Одним из основных принципов искусства является рассмотрение явления невооруженным глазом, вне контекста и без посредников. "Новогоднее" по сути есть тет-а-тет человека с вечностью или -- что еще хуже -- с идеей вечности. Христианский вариант вечности употреблен Цветаевой здесь не только терминологически. Даже если бы она была атеисткой, "тот свет" был бы наделен для нее конкретным церковным значением: ибо, будучи вправе сомневаться в загробной жизни для самого себя, человек менее охотно отказывает в подобной перспективе тому, кого он любил. Кроме того, Цветаева должна была настаивать на "рае", исходя из одного уже -- столь свойственного ей -- отрицания очевидностей.
Поэт -- это тот, для кого всякое слово не конец, а начало мысли; кто,произнеся "Рай" или "тот свет", мысленно должен сделать следующий шаг и подобрать к ним рифму. Так возникают "край" и "отсвет", и так продлевается существование тех, чья жизнь прекратилась.

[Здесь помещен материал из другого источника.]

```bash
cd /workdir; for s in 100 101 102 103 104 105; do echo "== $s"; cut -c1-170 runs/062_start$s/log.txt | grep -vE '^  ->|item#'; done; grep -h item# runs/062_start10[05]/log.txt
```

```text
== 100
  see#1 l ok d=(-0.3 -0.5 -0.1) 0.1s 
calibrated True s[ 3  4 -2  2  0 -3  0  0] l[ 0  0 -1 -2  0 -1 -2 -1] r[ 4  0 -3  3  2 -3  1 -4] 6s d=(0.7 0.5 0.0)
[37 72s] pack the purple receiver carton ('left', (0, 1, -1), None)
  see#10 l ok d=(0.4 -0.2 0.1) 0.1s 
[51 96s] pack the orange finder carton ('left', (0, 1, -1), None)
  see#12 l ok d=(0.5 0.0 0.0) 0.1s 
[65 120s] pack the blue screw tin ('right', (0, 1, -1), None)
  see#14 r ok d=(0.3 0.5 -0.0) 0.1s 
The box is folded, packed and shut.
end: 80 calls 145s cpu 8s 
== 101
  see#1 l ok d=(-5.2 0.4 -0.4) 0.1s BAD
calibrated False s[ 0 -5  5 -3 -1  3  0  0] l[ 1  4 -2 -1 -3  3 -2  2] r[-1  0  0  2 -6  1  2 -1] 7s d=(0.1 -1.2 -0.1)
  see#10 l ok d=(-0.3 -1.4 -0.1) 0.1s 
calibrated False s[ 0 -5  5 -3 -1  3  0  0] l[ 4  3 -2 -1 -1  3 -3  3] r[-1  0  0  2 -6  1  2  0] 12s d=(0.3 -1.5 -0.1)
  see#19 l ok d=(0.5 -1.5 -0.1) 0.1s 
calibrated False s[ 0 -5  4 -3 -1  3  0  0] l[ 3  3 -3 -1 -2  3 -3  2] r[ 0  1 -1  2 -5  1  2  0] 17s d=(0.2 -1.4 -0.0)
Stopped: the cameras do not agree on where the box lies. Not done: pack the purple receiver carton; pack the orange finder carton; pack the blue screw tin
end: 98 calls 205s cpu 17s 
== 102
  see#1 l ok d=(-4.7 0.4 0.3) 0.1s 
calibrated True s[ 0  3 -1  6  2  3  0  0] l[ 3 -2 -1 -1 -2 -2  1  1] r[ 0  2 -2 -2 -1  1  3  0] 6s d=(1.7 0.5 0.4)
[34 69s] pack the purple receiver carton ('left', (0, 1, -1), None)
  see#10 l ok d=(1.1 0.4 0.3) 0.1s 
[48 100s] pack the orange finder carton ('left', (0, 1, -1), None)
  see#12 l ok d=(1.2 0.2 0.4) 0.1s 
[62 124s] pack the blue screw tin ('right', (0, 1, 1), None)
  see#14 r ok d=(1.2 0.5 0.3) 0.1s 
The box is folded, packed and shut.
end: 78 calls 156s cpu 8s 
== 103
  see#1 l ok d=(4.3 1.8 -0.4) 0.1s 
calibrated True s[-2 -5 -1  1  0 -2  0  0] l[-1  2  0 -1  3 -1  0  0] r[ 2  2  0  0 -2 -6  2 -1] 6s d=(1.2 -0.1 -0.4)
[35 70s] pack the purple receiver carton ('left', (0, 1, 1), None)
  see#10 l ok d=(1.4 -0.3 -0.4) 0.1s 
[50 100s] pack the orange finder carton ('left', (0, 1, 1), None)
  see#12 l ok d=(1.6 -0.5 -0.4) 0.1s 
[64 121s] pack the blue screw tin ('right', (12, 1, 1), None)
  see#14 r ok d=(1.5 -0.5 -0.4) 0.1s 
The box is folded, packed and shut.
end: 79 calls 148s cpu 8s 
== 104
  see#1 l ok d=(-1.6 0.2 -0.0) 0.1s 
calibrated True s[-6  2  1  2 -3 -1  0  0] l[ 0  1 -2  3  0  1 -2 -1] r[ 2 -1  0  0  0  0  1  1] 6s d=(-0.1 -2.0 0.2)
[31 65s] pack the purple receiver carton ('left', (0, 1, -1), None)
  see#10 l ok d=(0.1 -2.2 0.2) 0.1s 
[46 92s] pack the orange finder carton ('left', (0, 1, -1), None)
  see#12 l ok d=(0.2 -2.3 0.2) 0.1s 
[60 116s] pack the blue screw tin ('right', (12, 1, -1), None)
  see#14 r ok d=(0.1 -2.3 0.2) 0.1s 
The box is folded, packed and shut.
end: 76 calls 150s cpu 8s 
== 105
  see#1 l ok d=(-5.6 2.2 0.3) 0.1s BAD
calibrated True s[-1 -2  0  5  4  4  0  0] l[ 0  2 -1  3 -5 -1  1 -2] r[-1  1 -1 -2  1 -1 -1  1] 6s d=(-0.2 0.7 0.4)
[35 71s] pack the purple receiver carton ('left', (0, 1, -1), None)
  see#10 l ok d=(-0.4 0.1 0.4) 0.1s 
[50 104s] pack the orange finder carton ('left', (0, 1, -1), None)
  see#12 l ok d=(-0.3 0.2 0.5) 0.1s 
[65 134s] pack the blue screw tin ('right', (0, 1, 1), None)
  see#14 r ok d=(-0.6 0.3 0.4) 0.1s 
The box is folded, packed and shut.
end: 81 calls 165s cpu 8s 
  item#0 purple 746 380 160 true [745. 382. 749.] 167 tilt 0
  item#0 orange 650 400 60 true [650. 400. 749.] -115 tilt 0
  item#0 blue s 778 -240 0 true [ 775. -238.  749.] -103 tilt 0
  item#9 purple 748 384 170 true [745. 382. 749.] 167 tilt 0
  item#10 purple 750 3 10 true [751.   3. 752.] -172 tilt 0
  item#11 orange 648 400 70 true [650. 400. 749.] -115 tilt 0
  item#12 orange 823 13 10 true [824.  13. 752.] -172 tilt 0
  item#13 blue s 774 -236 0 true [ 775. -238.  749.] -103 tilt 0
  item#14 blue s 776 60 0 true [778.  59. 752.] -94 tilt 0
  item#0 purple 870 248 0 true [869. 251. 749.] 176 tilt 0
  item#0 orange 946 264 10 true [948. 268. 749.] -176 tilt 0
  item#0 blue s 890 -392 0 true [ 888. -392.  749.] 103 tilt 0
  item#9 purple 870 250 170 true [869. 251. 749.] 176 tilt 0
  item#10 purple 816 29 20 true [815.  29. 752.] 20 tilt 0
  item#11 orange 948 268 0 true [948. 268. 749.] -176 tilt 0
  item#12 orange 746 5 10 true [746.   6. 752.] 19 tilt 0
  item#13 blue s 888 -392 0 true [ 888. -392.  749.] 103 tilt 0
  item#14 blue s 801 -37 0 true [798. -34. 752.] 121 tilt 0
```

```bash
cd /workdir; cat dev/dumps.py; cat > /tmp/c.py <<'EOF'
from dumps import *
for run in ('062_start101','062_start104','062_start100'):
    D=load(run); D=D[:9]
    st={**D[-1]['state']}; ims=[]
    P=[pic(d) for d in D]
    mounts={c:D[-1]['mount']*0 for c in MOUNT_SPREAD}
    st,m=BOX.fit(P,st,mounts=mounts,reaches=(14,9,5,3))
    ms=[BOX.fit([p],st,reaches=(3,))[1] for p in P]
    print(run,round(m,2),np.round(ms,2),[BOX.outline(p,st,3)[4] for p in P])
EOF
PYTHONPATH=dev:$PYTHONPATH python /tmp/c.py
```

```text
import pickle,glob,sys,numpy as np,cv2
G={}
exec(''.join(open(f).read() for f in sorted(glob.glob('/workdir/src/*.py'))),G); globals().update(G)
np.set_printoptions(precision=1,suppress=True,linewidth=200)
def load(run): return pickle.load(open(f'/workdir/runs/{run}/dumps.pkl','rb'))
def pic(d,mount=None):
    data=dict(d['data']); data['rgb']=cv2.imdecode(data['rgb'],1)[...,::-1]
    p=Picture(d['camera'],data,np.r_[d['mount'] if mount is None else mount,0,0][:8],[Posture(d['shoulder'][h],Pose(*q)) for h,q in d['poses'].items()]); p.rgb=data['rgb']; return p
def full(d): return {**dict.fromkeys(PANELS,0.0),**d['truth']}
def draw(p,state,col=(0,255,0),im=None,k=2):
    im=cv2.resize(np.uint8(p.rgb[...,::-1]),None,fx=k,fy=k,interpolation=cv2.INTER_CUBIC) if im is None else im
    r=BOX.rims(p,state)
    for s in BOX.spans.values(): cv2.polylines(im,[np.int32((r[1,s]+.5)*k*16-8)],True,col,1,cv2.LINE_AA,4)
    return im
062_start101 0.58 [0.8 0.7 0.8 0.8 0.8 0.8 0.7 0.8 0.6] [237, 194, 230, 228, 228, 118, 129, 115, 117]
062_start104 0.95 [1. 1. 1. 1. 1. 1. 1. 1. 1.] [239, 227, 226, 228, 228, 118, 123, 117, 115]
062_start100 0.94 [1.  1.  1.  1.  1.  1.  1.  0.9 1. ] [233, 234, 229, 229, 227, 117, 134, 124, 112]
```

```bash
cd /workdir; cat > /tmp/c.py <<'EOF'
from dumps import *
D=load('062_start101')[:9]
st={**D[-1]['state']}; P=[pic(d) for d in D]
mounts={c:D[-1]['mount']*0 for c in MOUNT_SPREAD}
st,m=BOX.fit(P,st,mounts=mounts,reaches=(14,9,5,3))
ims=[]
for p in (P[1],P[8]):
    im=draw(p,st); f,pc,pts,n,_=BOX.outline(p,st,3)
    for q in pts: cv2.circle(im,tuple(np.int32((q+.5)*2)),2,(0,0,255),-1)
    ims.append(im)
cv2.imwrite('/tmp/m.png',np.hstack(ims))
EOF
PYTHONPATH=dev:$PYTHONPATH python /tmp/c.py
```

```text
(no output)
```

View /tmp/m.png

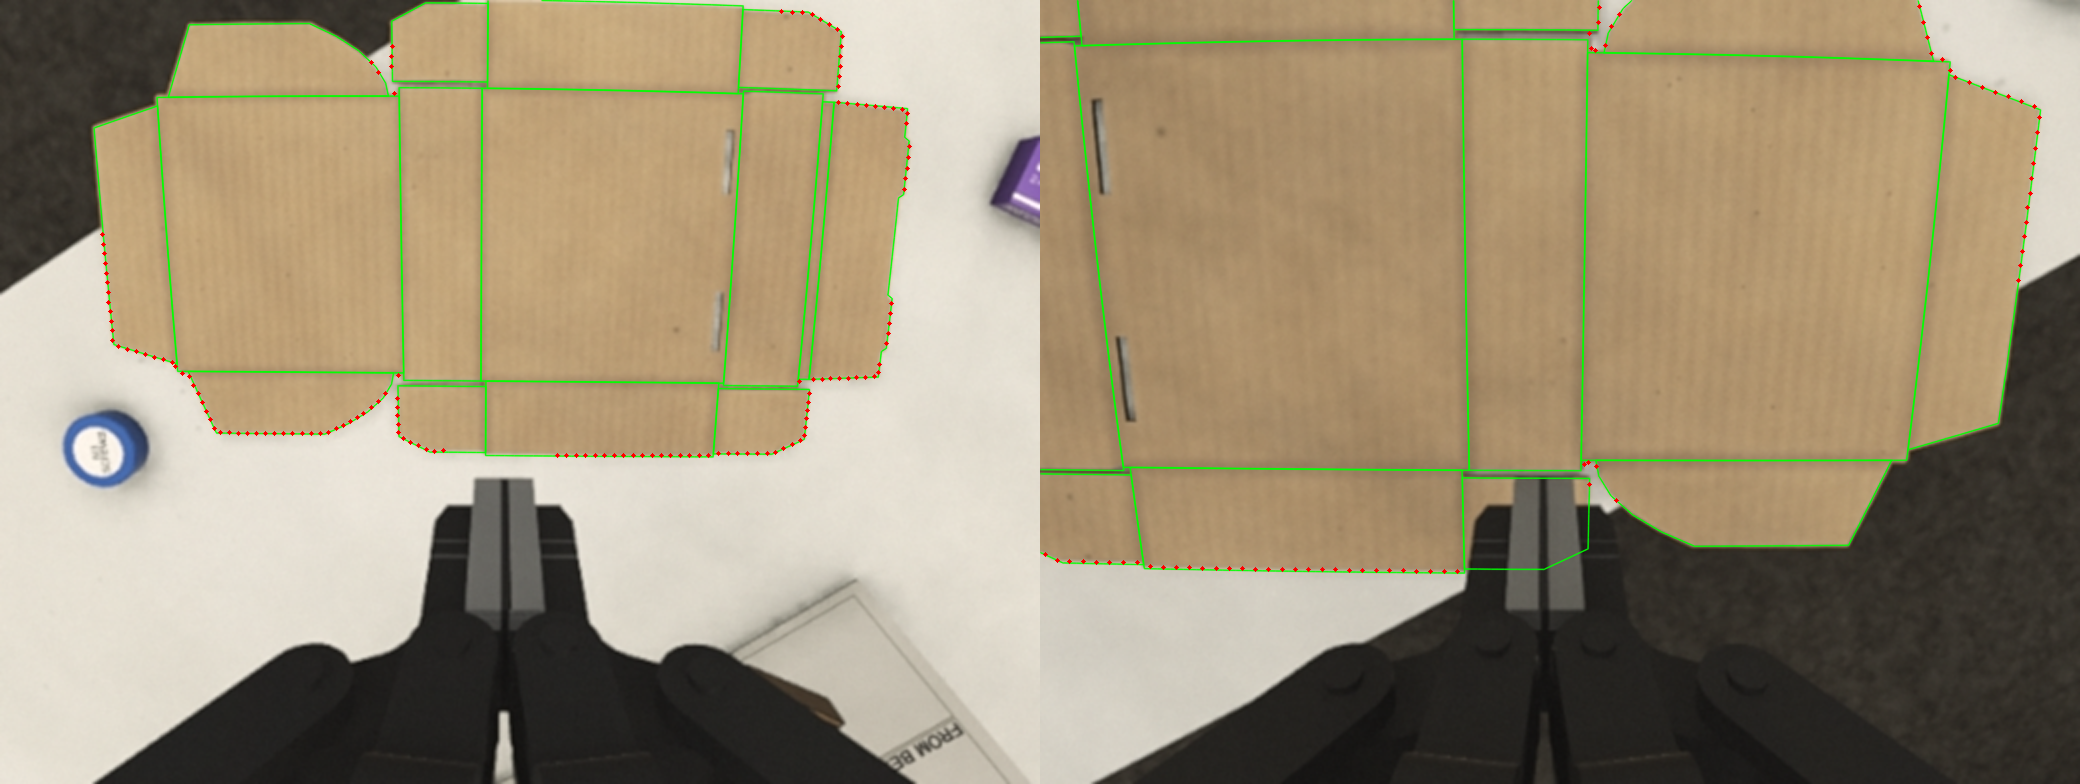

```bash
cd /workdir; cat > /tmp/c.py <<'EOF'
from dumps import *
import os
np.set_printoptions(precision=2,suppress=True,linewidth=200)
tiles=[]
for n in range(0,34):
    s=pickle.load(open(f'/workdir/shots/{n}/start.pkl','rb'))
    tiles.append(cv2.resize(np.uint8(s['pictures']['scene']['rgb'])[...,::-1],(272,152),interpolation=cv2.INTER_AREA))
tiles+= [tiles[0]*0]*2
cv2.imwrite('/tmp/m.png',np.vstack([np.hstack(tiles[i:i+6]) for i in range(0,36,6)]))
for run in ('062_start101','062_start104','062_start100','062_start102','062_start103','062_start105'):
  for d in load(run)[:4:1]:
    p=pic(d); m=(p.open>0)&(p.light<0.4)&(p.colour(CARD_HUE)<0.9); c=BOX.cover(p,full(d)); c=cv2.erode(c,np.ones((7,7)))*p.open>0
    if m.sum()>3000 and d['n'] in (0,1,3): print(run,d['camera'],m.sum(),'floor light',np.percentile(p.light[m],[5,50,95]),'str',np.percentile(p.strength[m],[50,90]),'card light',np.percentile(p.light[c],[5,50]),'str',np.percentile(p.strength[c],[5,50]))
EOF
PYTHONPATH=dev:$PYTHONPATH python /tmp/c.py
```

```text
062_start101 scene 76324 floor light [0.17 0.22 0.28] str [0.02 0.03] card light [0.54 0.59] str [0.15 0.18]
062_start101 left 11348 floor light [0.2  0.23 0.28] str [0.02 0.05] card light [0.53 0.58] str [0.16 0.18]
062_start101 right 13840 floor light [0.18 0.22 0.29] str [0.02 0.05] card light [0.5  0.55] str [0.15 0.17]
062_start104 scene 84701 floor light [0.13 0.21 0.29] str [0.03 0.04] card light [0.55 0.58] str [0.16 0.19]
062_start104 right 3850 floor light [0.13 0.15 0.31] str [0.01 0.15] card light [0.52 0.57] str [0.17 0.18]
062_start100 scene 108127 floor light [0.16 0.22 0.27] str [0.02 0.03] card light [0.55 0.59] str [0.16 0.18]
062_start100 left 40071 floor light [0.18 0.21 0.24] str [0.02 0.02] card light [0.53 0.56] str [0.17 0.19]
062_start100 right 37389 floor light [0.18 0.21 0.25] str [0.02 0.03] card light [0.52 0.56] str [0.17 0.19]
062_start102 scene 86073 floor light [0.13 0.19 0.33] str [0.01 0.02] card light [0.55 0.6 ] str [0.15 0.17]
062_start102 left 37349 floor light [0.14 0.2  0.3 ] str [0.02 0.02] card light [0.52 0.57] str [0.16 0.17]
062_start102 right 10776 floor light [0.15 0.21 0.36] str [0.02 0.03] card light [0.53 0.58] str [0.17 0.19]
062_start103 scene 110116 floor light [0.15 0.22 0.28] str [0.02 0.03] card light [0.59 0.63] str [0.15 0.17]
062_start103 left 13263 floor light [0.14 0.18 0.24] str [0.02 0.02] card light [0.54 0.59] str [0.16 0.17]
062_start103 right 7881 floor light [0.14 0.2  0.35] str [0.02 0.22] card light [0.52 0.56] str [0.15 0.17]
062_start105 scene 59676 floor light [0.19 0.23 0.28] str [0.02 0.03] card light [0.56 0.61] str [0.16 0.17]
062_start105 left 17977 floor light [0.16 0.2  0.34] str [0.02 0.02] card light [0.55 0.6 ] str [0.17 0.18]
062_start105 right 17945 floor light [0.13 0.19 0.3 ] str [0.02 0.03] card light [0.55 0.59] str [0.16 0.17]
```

Глядя туда, вверх, в то грамматическое время и в грамматическое же место, где "он" есть хотя бы уже потому, что тут -- "его" нет, Цветаева заканчивает "Новогоднее" так же, как заканчиваются все письма: адресом и именем адресата:
-- Чтоб не залили, держу ладонью,
Поверх Роны и поверх Rarogn'а,
Поверх явной и сплошной разлуки
Райнеру -- Мария -- Рильке -- в руки.
"Чтоб не залили?" -- дожди? разлившиеся реки (Рона)? собственные слезы? Скорее всего, последнее, ибо обычно Цветаева опускает подлежащее только в случае само собой разумеющегося -- а что может разуметься само собой более при прощании, чем слезы, могущие размыть имя адресата, тщательно выписываемое в конце -- точно химическим карандашом по сырому. "Держу ладонью" -- жест, если взглянуть со стороны, жертвенный и -- естественно -выше слез, "Поверх Роны", вытекающей из Женевского озера, над которым Рильке жил в санатории -- т. е. почти над его бывшим адресом; "и поверх Ragon'а", где он похоронен, т. е. над его настоящим адресом. Замечательно, что Цветаева сливает оба названия акустически, передавая их последовательность в судьбе Рильке, "Поверх явной и сплошной разлуки", ощущение которой усиливается от поименования места, где находится могила, о которой ранее в стихотворении сказано, что она -- место, где поэта -- нет. И, наконец, имя адресата, проставленное на конверте полностью, да еще и с указанием "в руки" -- как, наверное, надписывались и предыдущие письма. (Для современного читателя добавим, что "в руки" или "в собственные руки" было стандартной формой -- такой же, как нынешнее "лично"). Последняя строчка эта была бы абсолютно прозаической (прочтя ее, почтальон дернется к велосипеду), если бы не самое имя поэта, частично ответственное за предыдущее "сам и есть ты-/ Стих!". Помимо возможного эффекта на почтальона, эта строчка возвращает и автора и читателя к тому, с чего любовь к этому поэту началась. Главное же в ней -- как и во всем стихотворении -- стремление удержать -- хотя бы одним только голосом, выкликающим имя -- человека от небытия; настоять, вопреки очевидности, на его полном имени, сиречь присутствии, физическое ощущение которого дополняется указанием "в руки".
Эмоционально и мелодически эта последняя строфа производит впечатление голоса, прорвавшегося сквозь слезы -- ими очищенного, -- оторвавшегося от них. Во всяком случае, при чтении ее вслух перехватывает горло. Возможно, это происходит потому, что добавить что-либо к сказанному -- человеку (читателю, автору ли) нечего, взять выше нотой -- не по силам. Изящная словесность, помимо своих многочисленных функций, свидетельствует о вокальных и нравственных возможностях человека как вида -- хотя бы уже потому, что она их исчерпывает. Для всегда работавшей на голосовом пределе Цветаевой "Новогоднее"" явилось возможностью сочетания двух требующих наибольшего возвышении голоса жанров: любовной лирики и надгробного плача. Поразительно, что в их полемике последнее слово привадлежит первому: "в руки".